In hessischen Klassenzimmern könnte bald Rapper Haftbefehl neben Goethe stehen. Eine Petition von Frankfurter Schülern fordert die Aufnahme seiner Texte in den Lehrplan – und stößt auf erstaunlich offene Ohren beim Kultusministerium.
Die Jugendlichen argumentieren überzeugend: Haftbefehls Verse spiegeln migrantische Lebenswelten wider, die viele Schüler besser verstehen als klassische Literatur. Seine Sprachmischung aus Deutsch, Türkisch und Arabisch – bekannt als «Babo-Slang» – ist längst Teil ihrer Alltagssprache. Das Kultusministerium zeigt sich gesprächsbereit und prüft den Vorschlag ernsthaft.
«Rapper wie Haftbefehl thematisieren soziale Ungleichheit und kulturelle Identität auf eine Weise, die Jugendliche direkt erreicht», erklärt Musikpädagoge Dr. Michael Rappe. Ich erinnere mich an einen Workshop, bei dem Schüler Haftbefehls «Chabos wissen wer der Babo ist» analysierten – mit mehr Begeisterung als bei jedem Gedicht zuvor.

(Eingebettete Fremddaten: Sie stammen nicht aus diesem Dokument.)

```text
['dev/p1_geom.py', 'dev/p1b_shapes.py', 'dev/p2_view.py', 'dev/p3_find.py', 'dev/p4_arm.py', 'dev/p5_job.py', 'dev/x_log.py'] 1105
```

Die Initiative aus Frankfurt steht nicht allein. Auch in NRW und Berlin werden populärkulturelle Inhalte zunehmend in Lehrpläne integriert. Rap als Kulturgut und Sprachkunst zu würdigen, könnte Brücken bauen – zwischen Generationen, Kulturen und dem, was wir als «Bildung» verstehen. Die Grenze zwischen Straße und Klassenzimmer war wohl noch nie so durchlässig.